Hypertension au Cameroun : face au péril du tueur silencieux

Une prévalence alarmante en milieu urbain

Au Cameroun, l’hypertension artérielle s’impose comme un défi de santé publique majeur, arrachant la vie à plus de 17 000 personnes chaque année. Cette pathologie, souvent surnommée le « tueur silencieux », touche désormais environ un adulte sur trois à travers le pays. Les données épidémiologiques révèlent une disparité géographique frappante : le mal sévit avec une intensité accrue dans les grands centres urbains tels que Yaoundé et Douala, surpassant largement les taux enregistrés dans les zones rurales. Chez les citoyens âgés de 25 à 70 ans, la prévalence atteint le chiffre inquiétant de 39 %.

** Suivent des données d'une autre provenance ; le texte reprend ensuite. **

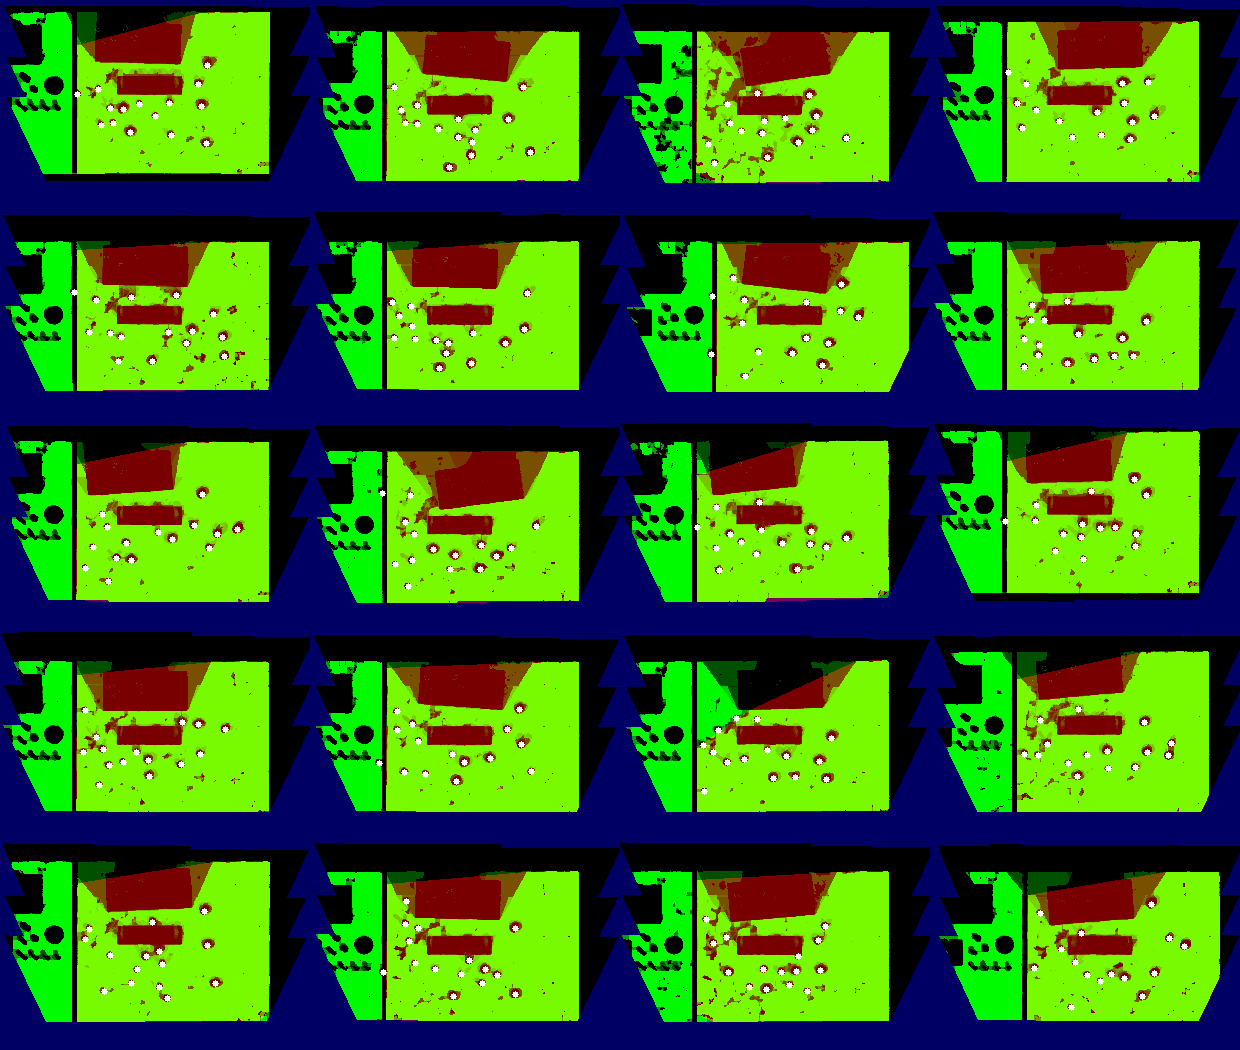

Les causes d’une pathologie en pleine expansion

Le Dr Djoumessi Romance, cardiologue rythmologue en service à l’hôpital de district de Biyem-Assi à Yaoundé, pointe du doigt une transformation profonde des habitudes de vie. Selon le spécialiste, l’explosion des cas ces dernières années est intimement liée à l’évolution des comportements alimentaires et sociaux.

Les facteurs aggravants identifiés sont multiples :

  • Une alimentation excessivement riche en sel et en graisses saturées.
  • Une consommation élevée et régulière d’alcool.
  • Le tabagisme persistant au sein de la population.
  • L’influence de l’hérédité et le vieillissement naturel de l’organisme.

Ces éléments combinés créent un terrain favorable à une hausse continue de la courbe de morbidité dans la société camerounaise.

Le témoignage poignant d’un rescapé de l’AVC

Dans les rues de Yaoundé, les victimes se comptent par milliers. Au quartier Nkolbikok, dans le sixième arrondissement, Faustin Onana Ebodé, un octogénaire, porte encore les stigmates de cette maladie qu’il ignorait héberger. Victime d’un Accident vasculaire cérébral (AVC), il raconte avoir frôlé le pire.

« Je suis passé à côté de la mort », confie-t-il avec émotion. Un soir, aux alentours de 22 heures, une pression fulgurante l’a terrassé, lui faisant perdre l’usage de la parole et paralysant tout son côté gauche. Sa survie, il la doit à la réactivité de son épouse, infirmière de profession, qui a su l’acheminer d’urgence vers une structure hospitalière. Ce drame a révélé une hypertension sévère qui évoluait jusque-là sans aucun symptôme apparent.

Prévention et dépistage : les clés de la survie

Face à cette menace invisible, le ministère de la Santé publique et la société camerounaise de cardiologie multiplient les messages de sensibilisation. L’objectif est clair : inciter les populations à réformer leur hygiène de vie et à privilégier un dépistage précoce.

Les experts recommandent formellement de faire contrôler sa tension artérielle au minimum deux fois par an. Ce geste simple reste le rempart le plus efficace pour détecter la maladie avant l’apparition de complications graves, voire fatales.